Centene Corporation, which is a Fortune 100 company, with a diversified, multi-national healthcare enterprise that provides a portfolio of services to government sponsored and commercial healthcare programs, focusing on under-insured and uninsured individuals, will acquire WellCare Health Plans, which focuses primarily on providing government-sponsored managed care services to families, children, seniors and individuals with complex medical needs primarily through Medicaid, Medicare Advantage and Medicare Prescription Drug Plans, as well as individuals in the Health Insurance Marketplace, for shares and cash totalling $17.3 billion.
The combined company will be headquartered in St. Louis and will focus on government-sponsored healthcare programs, with about 22 million members across 50 states plus will continue to support substantial operations in WellCare’s home state of Florida consistent with the size of the business, as part of its commitment to a strong local approach.
Centene’s CEO, Michael Neidorff will be chairman and CEO of the combined company and the new board will consist of 11 members, 9 of whom will be from the board of Centene and 2 of whom will be from the board of WellCare, with WellCare CEO, Ken Burdick and CFO Drew Asher expected to join the Centene senior management team in new positions that will be created for the combined company at a later date.

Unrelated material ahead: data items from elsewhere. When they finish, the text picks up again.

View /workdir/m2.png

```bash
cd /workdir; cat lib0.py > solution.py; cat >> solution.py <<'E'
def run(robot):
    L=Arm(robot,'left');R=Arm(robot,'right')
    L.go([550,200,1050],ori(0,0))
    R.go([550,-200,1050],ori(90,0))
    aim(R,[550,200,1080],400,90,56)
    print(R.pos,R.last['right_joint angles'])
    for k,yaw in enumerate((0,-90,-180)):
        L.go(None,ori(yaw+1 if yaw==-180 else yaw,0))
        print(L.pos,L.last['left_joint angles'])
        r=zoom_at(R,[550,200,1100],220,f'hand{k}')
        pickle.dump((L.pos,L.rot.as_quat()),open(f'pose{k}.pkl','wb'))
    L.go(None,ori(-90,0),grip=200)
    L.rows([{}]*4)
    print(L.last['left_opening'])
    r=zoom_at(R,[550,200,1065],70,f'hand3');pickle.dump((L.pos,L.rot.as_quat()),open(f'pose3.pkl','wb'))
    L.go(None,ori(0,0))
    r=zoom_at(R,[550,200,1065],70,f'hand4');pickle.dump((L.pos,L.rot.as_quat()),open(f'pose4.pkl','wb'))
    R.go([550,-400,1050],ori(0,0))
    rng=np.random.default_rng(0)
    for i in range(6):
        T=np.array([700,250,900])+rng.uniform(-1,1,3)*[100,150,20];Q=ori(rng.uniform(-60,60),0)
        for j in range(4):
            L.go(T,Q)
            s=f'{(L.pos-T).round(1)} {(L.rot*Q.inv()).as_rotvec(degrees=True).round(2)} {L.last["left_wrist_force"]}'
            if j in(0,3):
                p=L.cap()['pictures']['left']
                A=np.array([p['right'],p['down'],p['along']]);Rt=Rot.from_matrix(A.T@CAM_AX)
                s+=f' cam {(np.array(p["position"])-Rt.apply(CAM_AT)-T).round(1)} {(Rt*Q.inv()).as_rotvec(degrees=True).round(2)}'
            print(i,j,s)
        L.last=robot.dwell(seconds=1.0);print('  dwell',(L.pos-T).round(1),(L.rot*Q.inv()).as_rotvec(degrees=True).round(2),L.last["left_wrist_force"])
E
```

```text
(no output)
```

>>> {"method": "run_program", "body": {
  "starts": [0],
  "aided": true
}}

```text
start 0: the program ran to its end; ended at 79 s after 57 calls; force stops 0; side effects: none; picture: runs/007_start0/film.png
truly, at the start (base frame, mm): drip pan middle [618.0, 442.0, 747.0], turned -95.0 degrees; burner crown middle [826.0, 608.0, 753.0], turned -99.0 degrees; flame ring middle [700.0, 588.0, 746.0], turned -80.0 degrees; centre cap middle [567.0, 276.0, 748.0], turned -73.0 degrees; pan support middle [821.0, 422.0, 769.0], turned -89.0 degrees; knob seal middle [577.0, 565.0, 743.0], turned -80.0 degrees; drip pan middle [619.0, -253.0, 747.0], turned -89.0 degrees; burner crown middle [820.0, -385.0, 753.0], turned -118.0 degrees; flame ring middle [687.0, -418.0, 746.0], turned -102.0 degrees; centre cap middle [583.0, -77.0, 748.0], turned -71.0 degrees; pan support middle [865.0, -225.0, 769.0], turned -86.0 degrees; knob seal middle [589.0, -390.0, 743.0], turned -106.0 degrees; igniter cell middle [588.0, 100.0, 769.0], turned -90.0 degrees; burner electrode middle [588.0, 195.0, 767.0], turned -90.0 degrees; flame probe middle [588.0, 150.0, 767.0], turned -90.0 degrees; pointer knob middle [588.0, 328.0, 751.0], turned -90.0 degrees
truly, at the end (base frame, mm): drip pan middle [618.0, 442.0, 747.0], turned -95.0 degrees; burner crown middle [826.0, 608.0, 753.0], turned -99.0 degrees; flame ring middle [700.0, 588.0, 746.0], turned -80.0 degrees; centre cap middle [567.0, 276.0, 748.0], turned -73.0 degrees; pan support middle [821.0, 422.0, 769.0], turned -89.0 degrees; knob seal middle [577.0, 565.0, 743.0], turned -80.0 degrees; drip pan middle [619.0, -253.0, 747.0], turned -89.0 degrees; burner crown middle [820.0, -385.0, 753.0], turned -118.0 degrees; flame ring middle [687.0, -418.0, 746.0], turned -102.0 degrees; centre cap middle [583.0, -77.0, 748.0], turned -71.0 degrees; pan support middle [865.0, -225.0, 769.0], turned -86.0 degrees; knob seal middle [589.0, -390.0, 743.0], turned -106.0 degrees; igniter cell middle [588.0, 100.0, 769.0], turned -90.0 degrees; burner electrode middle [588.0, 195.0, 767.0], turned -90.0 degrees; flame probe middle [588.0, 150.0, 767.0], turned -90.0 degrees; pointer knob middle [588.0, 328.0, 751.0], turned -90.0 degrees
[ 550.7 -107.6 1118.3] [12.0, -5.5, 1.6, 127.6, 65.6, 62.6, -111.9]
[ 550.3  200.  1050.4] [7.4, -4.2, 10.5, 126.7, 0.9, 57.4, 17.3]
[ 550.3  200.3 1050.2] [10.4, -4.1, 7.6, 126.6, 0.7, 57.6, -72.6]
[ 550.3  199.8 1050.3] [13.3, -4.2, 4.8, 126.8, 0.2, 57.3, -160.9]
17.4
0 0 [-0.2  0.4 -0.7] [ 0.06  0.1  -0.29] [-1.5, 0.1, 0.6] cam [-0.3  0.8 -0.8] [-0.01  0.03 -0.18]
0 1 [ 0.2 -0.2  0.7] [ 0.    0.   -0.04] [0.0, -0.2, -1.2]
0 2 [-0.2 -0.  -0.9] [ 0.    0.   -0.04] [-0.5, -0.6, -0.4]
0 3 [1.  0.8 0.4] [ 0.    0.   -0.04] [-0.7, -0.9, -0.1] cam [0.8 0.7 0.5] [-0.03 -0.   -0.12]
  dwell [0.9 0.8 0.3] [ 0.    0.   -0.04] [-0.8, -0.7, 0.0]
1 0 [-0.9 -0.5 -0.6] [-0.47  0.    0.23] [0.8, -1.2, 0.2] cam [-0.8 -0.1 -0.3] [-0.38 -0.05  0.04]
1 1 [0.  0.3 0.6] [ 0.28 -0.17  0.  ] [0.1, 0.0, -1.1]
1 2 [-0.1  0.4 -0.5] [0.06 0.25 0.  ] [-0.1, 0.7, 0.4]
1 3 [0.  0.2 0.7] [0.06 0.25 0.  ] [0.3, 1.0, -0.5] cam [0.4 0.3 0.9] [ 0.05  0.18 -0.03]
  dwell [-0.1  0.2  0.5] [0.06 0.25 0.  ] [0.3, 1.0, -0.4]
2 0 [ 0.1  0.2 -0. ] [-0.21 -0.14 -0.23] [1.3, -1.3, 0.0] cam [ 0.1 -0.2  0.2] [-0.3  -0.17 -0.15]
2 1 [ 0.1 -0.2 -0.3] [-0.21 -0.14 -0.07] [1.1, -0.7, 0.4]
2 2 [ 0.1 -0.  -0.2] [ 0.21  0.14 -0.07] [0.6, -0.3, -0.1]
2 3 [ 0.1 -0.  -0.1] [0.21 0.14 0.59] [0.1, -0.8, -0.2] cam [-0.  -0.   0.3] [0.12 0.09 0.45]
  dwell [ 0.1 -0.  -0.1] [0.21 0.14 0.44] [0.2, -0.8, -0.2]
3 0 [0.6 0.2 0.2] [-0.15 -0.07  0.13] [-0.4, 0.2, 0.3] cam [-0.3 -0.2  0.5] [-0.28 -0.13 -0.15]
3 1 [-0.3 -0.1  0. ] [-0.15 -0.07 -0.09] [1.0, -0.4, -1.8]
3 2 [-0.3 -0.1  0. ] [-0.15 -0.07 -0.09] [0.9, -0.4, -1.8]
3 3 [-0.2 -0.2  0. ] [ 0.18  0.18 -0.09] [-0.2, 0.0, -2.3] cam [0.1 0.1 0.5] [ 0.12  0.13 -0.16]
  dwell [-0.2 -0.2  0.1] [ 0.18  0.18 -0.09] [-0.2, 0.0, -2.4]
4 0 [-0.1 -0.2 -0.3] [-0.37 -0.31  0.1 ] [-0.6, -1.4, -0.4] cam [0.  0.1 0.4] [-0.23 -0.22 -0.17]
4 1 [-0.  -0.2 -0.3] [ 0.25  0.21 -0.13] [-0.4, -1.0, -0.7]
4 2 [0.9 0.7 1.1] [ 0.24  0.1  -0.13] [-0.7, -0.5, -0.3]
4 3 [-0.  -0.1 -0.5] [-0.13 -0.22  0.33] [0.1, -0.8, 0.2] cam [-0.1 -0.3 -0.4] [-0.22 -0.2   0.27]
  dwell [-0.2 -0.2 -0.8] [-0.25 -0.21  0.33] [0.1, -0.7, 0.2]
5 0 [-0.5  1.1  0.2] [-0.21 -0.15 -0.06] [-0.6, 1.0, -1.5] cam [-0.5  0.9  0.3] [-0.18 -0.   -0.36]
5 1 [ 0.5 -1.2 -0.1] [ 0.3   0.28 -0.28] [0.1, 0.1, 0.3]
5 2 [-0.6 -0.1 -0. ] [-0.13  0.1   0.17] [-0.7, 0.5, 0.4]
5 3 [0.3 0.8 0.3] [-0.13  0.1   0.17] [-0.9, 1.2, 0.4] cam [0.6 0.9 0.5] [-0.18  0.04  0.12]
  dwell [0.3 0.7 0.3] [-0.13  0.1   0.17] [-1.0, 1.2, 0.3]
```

After all is said and done, Centene shareholders would own about 71% of the combined entity, and WellCare holders will own the remaining 29% of the shares of the combined company.
The transaction is not contingent upon financing. Centene intends to primarily fund the cash portion of the acquisition through debt financing, with Barclays providing an $8.35 billion financing commitment. Upon closing, Centene expects its debt-to-capital ratio to be approximately 40% and intends to use its strong earnings and cash flows to achieve its targeted debt-to-capital ratio in the mid-to-upper 30% range within 12 to 18 months post close.
The transaction is subject to approval by Centene and WellCare shareholders. The transaction is also conditioned on clearance under the Hart-Scott Rodino Act, receipt of required state regulatory approvals and other customary closing conditions. Centene and WellCare expect to complete the transaction in the first half of 2020.